En supprimant la pension à 60 ans, en confisquant les allocations CSG, en abolissant la gratuité de l’éducation de la maternelle à l’université, en surtaxant les PME, en alourdissant les droits de douane sur les véhicules à faibles émissions, en freinant les investissements étrangers, et en reculant en catimini sur la taxation des hauts revenus, ce gouvernement sème le désordre, l’incertitude et la colère.

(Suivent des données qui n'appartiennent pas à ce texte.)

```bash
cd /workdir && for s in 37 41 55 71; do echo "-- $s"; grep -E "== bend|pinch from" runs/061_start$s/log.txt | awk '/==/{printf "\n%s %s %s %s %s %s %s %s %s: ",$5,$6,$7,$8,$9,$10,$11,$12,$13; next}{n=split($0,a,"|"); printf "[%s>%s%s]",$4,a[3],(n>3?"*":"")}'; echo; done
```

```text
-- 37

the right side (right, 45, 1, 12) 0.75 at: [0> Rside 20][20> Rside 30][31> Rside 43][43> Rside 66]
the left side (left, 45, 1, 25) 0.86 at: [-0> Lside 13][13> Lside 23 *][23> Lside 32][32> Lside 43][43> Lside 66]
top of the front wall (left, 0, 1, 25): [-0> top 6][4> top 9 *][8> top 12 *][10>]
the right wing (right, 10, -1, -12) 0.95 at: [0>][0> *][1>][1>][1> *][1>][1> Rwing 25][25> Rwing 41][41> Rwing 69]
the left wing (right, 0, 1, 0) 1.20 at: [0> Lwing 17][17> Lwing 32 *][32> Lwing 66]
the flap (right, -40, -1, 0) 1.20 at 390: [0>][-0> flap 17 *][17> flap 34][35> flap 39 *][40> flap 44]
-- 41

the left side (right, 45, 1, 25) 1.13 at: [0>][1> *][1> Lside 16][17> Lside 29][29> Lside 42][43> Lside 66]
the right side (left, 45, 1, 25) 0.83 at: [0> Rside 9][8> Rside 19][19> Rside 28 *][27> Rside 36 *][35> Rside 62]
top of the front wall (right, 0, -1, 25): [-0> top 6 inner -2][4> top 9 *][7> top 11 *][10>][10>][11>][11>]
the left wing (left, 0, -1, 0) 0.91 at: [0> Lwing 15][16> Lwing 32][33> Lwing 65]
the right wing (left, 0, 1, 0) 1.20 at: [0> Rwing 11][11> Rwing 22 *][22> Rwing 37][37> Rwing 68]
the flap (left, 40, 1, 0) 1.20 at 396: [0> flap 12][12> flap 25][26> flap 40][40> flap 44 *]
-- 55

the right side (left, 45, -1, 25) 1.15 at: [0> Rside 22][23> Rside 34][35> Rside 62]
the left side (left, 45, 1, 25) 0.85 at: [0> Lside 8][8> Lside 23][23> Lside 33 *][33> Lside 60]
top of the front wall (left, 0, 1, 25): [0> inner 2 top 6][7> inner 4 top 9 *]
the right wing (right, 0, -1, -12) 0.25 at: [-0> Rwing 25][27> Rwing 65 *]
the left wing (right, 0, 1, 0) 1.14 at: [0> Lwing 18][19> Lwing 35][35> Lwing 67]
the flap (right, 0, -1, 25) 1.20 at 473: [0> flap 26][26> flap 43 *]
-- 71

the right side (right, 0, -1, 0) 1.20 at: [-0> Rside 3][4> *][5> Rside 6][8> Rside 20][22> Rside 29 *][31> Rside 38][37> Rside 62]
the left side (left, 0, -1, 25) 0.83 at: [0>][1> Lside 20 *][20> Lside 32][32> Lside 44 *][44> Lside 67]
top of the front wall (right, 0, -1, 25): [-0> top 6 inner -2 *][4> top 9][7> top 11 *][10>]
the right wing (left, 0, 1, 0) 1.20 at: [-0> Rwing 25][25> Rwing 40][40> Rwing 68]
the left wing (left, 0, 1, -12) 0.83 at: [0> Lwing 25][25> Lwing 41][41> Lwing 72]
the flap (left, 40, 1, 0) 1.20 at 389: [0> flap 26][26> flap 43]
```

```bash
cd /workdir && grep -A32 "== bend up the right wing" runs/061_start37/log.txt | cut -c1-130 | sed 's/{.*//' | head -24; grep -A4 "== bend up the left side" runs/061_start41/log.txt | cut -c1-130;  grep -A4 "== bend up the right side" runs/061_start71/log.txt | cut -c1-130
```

Il orchestre, de ses propres mains, les conditions de sa déroute économique.

🟦 Mais le nouveau régime évoque justement la crise économique en s’appuyant sur le rapport Moody’s, et vous en rend responsable.

Ah ! Le fameux rapport Moody’s…

Je rappelle qu’en janvier 2025, Moody’s avait maintenu la notation Baa3 de Maurice, soit un Investment Grade. Ce maintien reconnaissait la solidité et la diversification de notre économie post-Covid.

C’est notre bilan. Le bilan du gouvernement Jugnauth. J’en suis fier.

Alors que la plupart des centres financiers africains sont classés «Junk States», Maurice, grâce à une vision claire, a résisté. Notre économie a servi l’humain, même dans la tempête.

Aujourd’hui, c’est au nouveau gouvernement de faire ses preuves. Et il commence par se tirer une balle dans le pied avec ce torchon non signé, sinistrement intitulé State of the Economy.

D’ailleurs, à peine quelques semaines après sa publication, Moody’s changeait déjà sa perspective pour Maurice : de “stable” à «négative». Un vrai avertissement.

Et dans sa note de juin 2025, Moody’s va encore plus loin : il pointe un risque de ralentissement économique et juge les prévisions de croissance du nouveau gouvernement trop optimistes, au vu de sa politique d’austérité.

En d’autres termes : à cause de la combinaison toxique entre State of the Economy et le Budget 2025-2026, Maurice risque bel et bien de perdre sa note Investment Grade… et de basculer dans la catégorie des «Junk States».

🟦 Avec le recul, avez-vous des regrets quant à certaines décisions ou actes manqués durant votre mandat ?

Oui. De ne pas avoir assez insisté sur le malheur qui s’abattrait sur la population si jamais le Parti travailliste et ses acolytes revenaient au pouvoir.

🟦 Une observation pour conclure ?

Je le dis à chaque parlementaire qui s’apprête à voter en faveur de ce budget inhumain : en se rendant complice de cet acte de trahison, votre nom restera à jamais gravé dans l’histoire de notre République… comme les dépouilleurs du peuple. Avec la collaboration de tout le monde, on va réussir.